On voting rights

Attorney General Eric Holder was in Austin last week to give a speech on voting rights and the things the Justice Department is doing to protect them. No, the location was not an accident.

Giving his most expansive speech on civil rights since taking office, the nation’s chief law enforcement officer declared that “we need election systems that are free from fraud, discrimination and partisan influence — and that are more, not less, accessible to the citizens of this country.”

He urged the country to “call on our political parties to resist the temptation to suppress certain votes in the hope of attaining electoral success.”

“Instead, encourage and work with the parties to achieve this success by appealing to more voters,” Holder said during an appearance in Austin, Texas.

Currently, the Justice Department is reviewing new requirements in Texas and South Carolina requiring voters to produce a photo ID before casting ballots. The department also is examining changes that Florida has made to its electoral process — imposing financial penalties on third-party voter registration organizations like the League of Women Voters when they miss deadlines and shortening the number of days in the early voting period before elections.

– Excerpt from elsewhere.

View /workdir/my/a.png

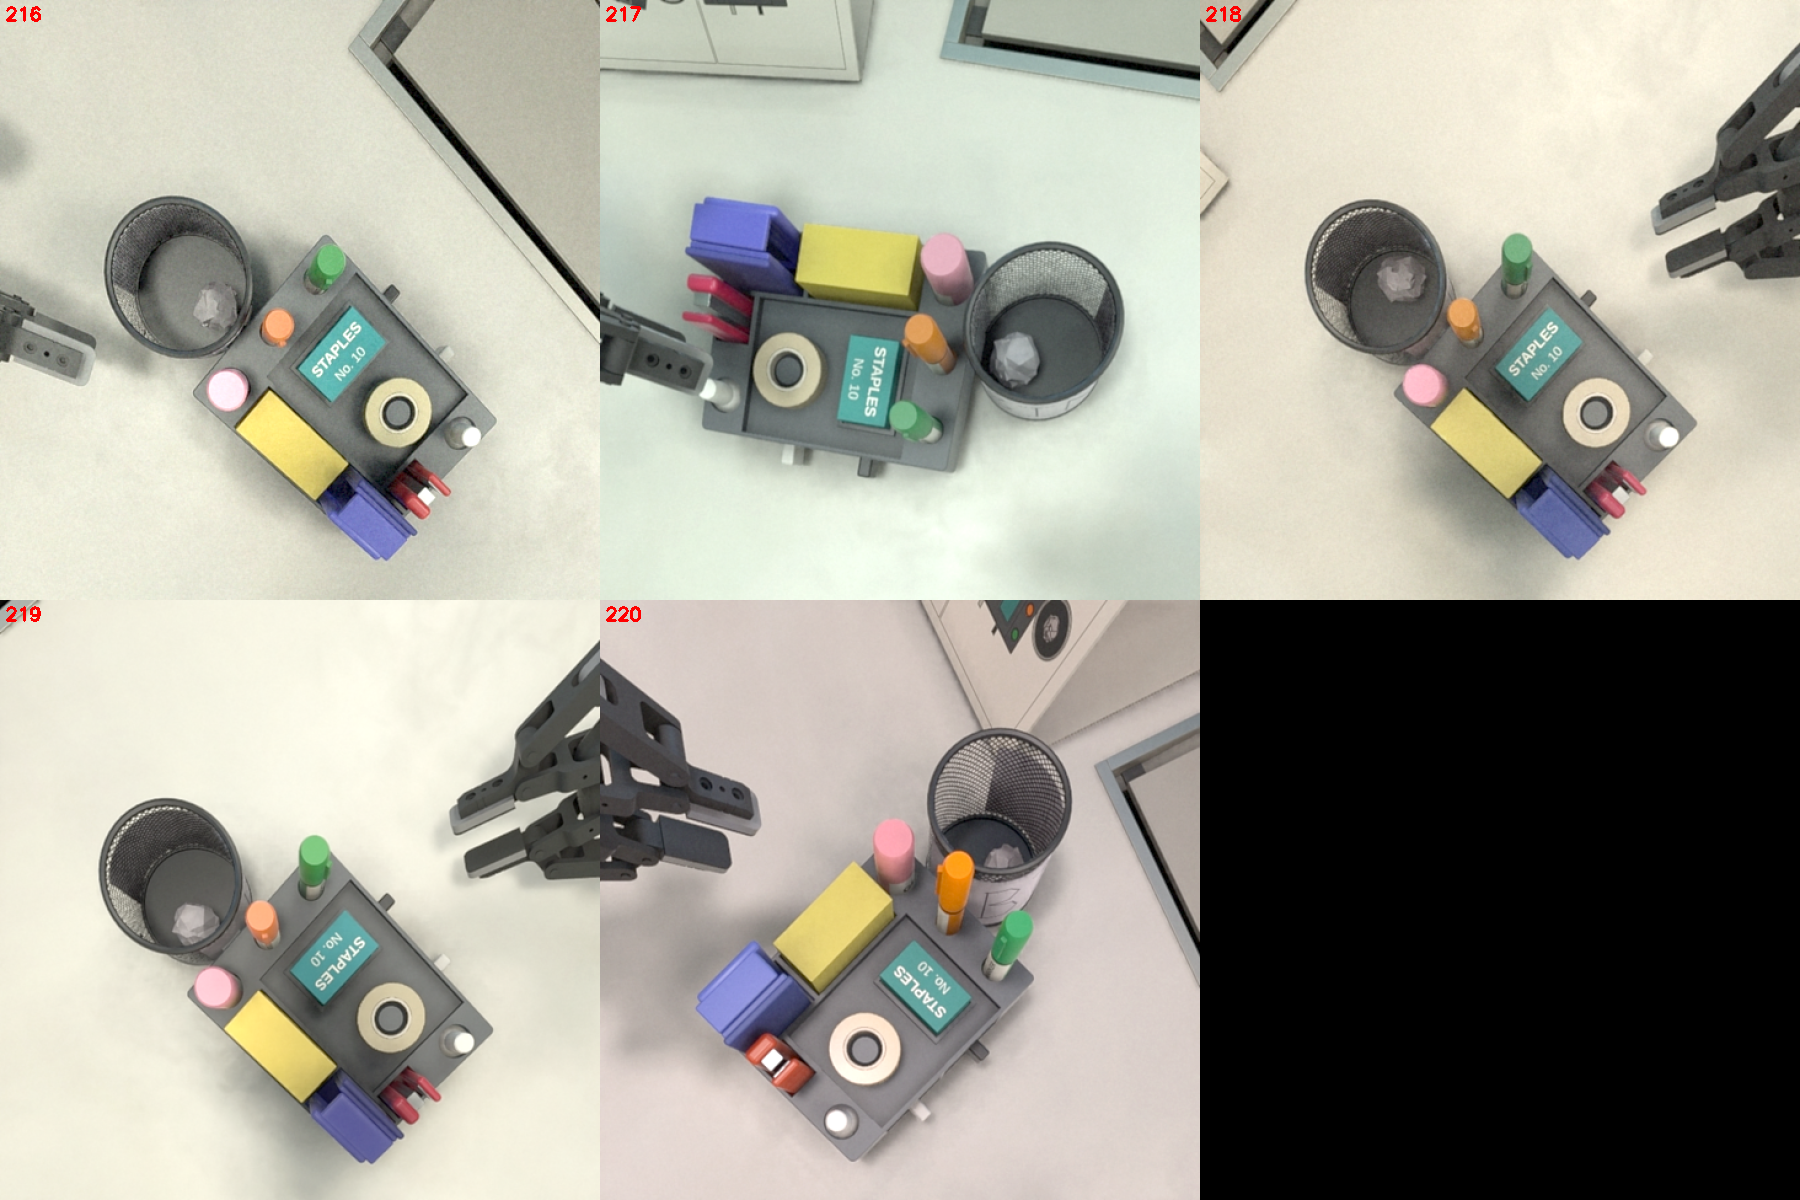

The Justice Department has its work cut out for it. Holder’s remarks as prepared are here. One thing to highlight:

One final area for reform that merits our strongest support is the growing effort – which is already underway in several states – to modernize voter registration. Today, the single biggest barrier to voting in this country is our antiquated registration system. According to the Census Bureau, of the 75 million adult citizens who failed to vote in the last presidential election, 60 million of them were not registered and, therefore, not eligible to cast a ballot.

All eligible citizens can and should be automatically registered to vote. The ability to vote is a right – it is not a privilege. Under our current system, many voters must follow cumbersome and needlessly complex voter registration rules. And every election season, state and local officials have to manually process a crush of new applications – most of them handwritten – leaving the system riddled with errors, and, too often, creating chaos at the polls.

Fortunately, modern technology provides a straightforward fix for these problems – if we have the political will to bring our election systems into the 21st century. It should be the government’s responsibility to automatically register citizens to vote, by compiling – from databases that already exist – a list of all eligible residents in each jurisdiction. Of course, these lists would be used solely to administer elections – and would protect essential privacy rights.

We must also address the fact that although one in nine Americans move every year, their voter registration often does not move with them. Many would-be voters don’t realize this until they’ve missed the deadline for registering, which can fall a full month before Election Day. Election officials should work together to establish a program of permanent, portable registration – so that voters who move can vote at their new polling place on Election Day. Until that happens, we should implement fail-safe procedures to correct voter-roll errors and omissions, by allowing every voter to cast a regular, non-provisional ballot on Election Day. Several states have already taken this step, and it’s been shown to increase turnout by at least three to five percentage points.

These modernization efforts would not only improve the integrity of our elections, they would also save precious taxpayer dollars.

I’m not really sure that the ability to vote is considered a right in this country, because if it were it wouldn’t be so easy to deny people the ability to vote. Voter ID legislation, which is designed to make it harder to vote, is working as intended. Voter registration has declined in Harris County over the past decade even as the population has boomed thanks in large part to the tireless effort of the Tax Assessor to purge the rolls. Basically, you can’t vote unless you prove you’re eligible and you haven’t been knocked out by some bureaucratic paperwork requirement. In a country that viewed the ability to vote as a right and not a privilege, you’d think it would be the other way around. Innocent until proven guilty, as it were.

Note, by the way, that the technological solution Holder outlines is in its own way a form of voter ID. The difference is that it’s the responsibility of the government to ensure every voter is accounted for and has the required identification to be able to cast a vote. It’s putting the burden on the voter that makes these laws so incompatible with the notion that we have the right to be able to vote. If something can be taken away by the whim of a bureaucrat, it’s not a right.